French police kill man who was trying to set fire to synagogue

French police on Friday shot dead a man armed with a knife and a crowbar who was trying to set fire to a synagogue in the northern city of Rouen, adding to concerns over an upsurge of anti-Semitic violence in the country.

French police kill man who was trying to set fire to synagogue

The French Jewish community, the third largest in the world, has for months been on edge in the face of a growing number of attacks and desecrations of memorials.

“National police in Rouen neutralised early this morning an armed individual who clearly wanted to set fire to the city’s synagogue,” Interior Minister Gerald Darmanin wrote on X, formerly Twitter.

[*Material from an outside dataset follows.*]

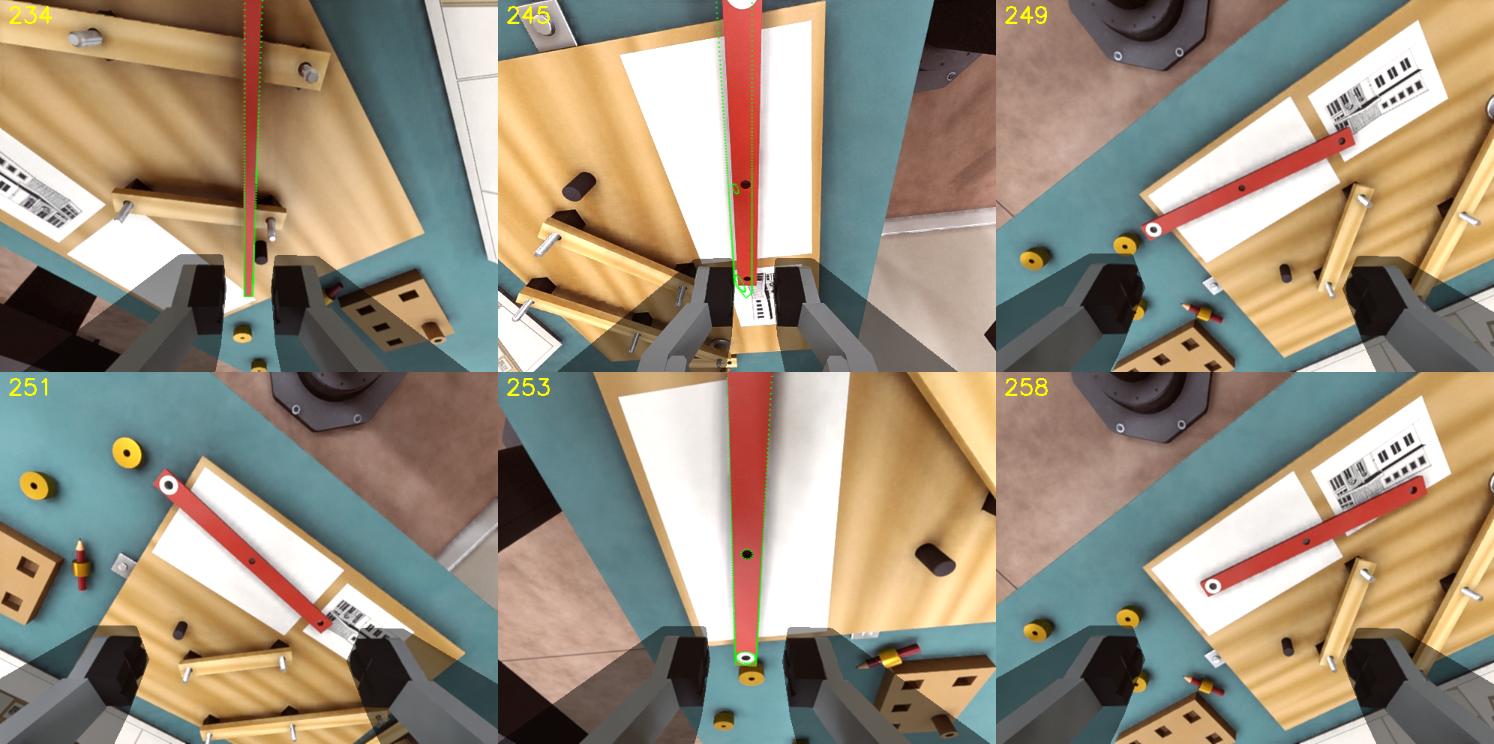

Police responded at 6.45 am to reports of “fire near the synagogue”, a police source said.

A source close to the case told AFP the man “was armed with a knife and an iron bar, he approached police, who fired. The individual died”.

“It is not only the Jewish community that is affected. It is the entire city of Rouen that is bruised and in shock,” Rouen Mayor Nicolas Mayer-Rossignol wrote on X.

He made clear there were no other victims other than the attacker.

Two separate investigations have been opened, one into the fire at the synagogue and another into the circumstances of the death of the individual killed by the police, Rouen prosecutors said.

Such an investigation by France’s police inspectorate general is automatic whenever an individual is killed by the police.

The man threatened a police officer with a knife and the latter used his service weapon, said the Rouen prosecutor.

The dead man was not immediately identified, a police source said.

Asked by AFP, the National Anti-Terrorism Prosecutor’s Office said that it is currently assessing whether it will take up the case.

France has the largest Jewish community of any country after Israel and the United States, as well as Europe’s largest Muslim community.

There have been tensions in France in the wake of the October 7th attack by Palestinian militant group Hamas on Israel, followed by the Israeli bombardment of the Gaza Strip.

Red hand graffiti was painted onto France’s Holocaust Memorial earlier this week, prompted anger including from President Emmanuel Macron who condemned “odious anti-Semitism”.

“Attempting to burn a synagogue is an attempt to intimidate all Jews. Once again, there is an attempt to impose a climate of terror on the Jews of our country. Combating anti-Semitism means defending the Republic,” Yonathan Arfi, the president of the Representative Council of Jewish Institutions of France (CRIF). wrote on X.

France was hit from 2015 by a spate of Islamist attacks that also hit Jewish targets. There have been isolated attacks in recent months and France’s security alert remains at its highest level.